The Nevada Airports Association started in the mid-1990s as a conversation among some airport managers looking for help from one another about common airport-related problems. In the early days, this was primarily the managers of the Carson City, Minden-Tahoe, Reno-Stead, and Truckee-Tahoe Airports. Slowly, the initial group expanded to other rural Nevada airports. In those early years, these airports interacted with one another through one-on-one phone calls. Later, the group arranged luncheons together, visiting each other’s airports and comparing solutions to common problems. Over time, the number of airports participating grew. Just before 2000, Jim Braswell (then manager of the Minden-Tahoe Airport) proposed that the Nevada Airports Association incorporate and change name of the group to Nevada Airport Managers Association (NAMA). Jim Braswell and Steve Tackes (legal counsel to the Carson City airport) reached out to other rural airport managers and informed them to the existence of the organization and the opportunity to participate in roundtable discussions about common challenges and problems. Airports across the state responded, and the NAMA organized annual conferences. The first conference was in Winnemucca in 2000. The conferences provided a forum for group presentations on topics like leasing airport property, Federal Aviation Administration (FAA) grant funding, and other sources of funding for airport improvement projects to include airport infrastructure, pavement rehabilitation, fuel systems, airport planning and discuss new technologies impacting airports like ADS-B, alternative fuels, weather reporting capabilities, etc.
These conferences rotated around the state and took place in a comfortable social setting. These conferences provided an environment for airport planning and engineering consultants to meet with airport staff members and airport oversight personnel to help craft solutions to airport infrastructure needs. In 2001, Silver Springs Airport joined the NAMA, and with the help (some might say push) of Kay and Hale Bennett, the NAMA began a legislative campaign to seek state funding for local match dollars rural airports. The NAMA was successful in creating the Nevada Fund for Aviation (NRS 494.048). The NAMA laid the groundwork for state funding of the local match on FAA airport grants. Shortly thereafter, the NAMA was successful in obtaining state funding for the Nevada Fund for Aviation, and with the help of the Nevada Department of Transportation (NDOT) Aviation Department developed regulations to allocate funds from the Nevada Fund for Aviation to help rural airports meet local match requirements.

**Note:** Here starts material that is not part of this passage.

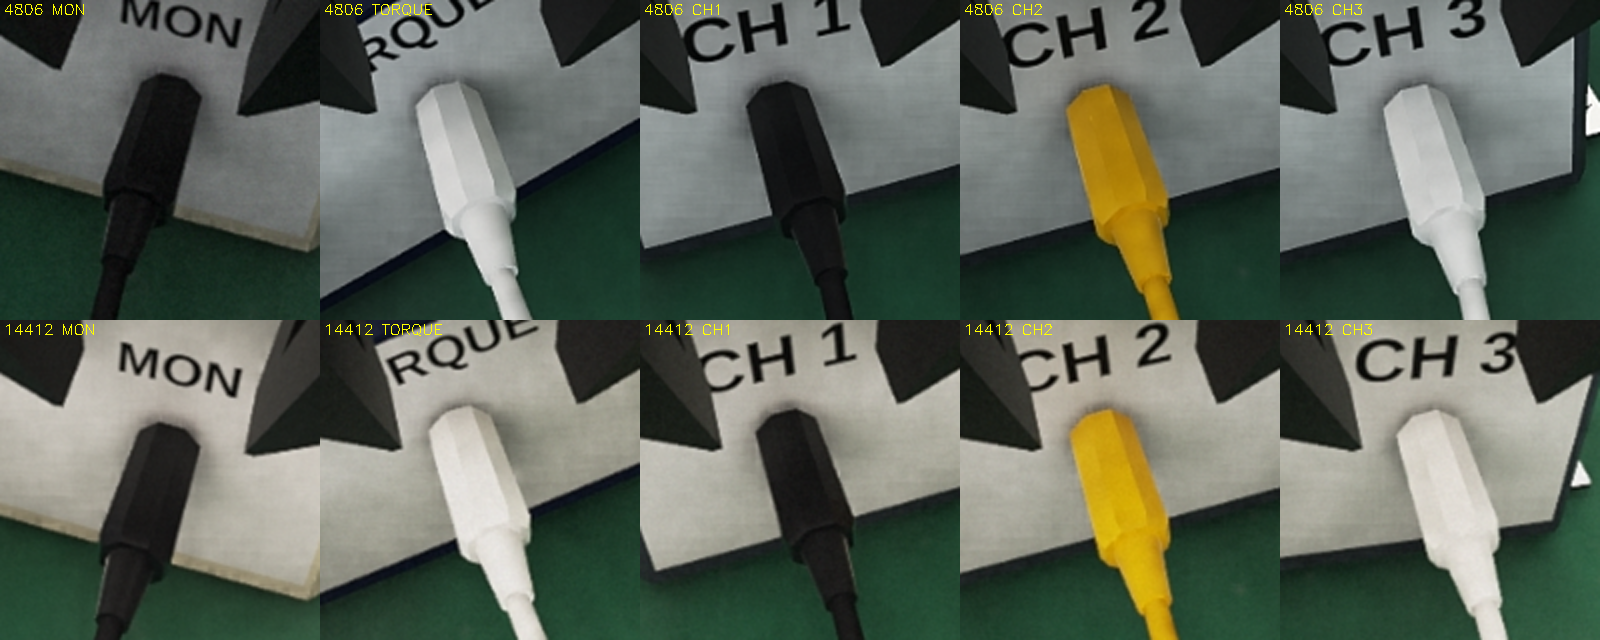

In 2004, the NAMA gained greater recognition when Joni Eastley, a Nye County Commissioner, joined the NAMA and helped guide the NAMA through both organizational and political challenges. Each year thereafter, the NAMA became more organized and professional. As the NAMA evolved, the group changed its name to the Nevada Airports Association.
Annually, the NAMA hosts the Nevada Aviation Conference. This conference is an event that allows airport management staff, aviation consultants, and vendors to gather and share information and network. The FAA Airports District Office (ADO) participates and provides updates on funding, processing times, and other regulatory issues affecting airports. The FAA ADO usually schedules time during the conference to meet with the various airport’s staff and airport consultants to discuss their Airport Capital Improvement Programs (ACIPs) and funding issues.
At the 21st Annual Conference, the Nevada Airports Association changed its name to the Nevada Aviation Association (NvAA) broadening the foundation of membership to appeal to aeronautical service providers, city, county, state executives, and airport oversight bodies. The mission of the Nevada Aviation Association has been refined to promote and support airports and aviation throughout Nevada.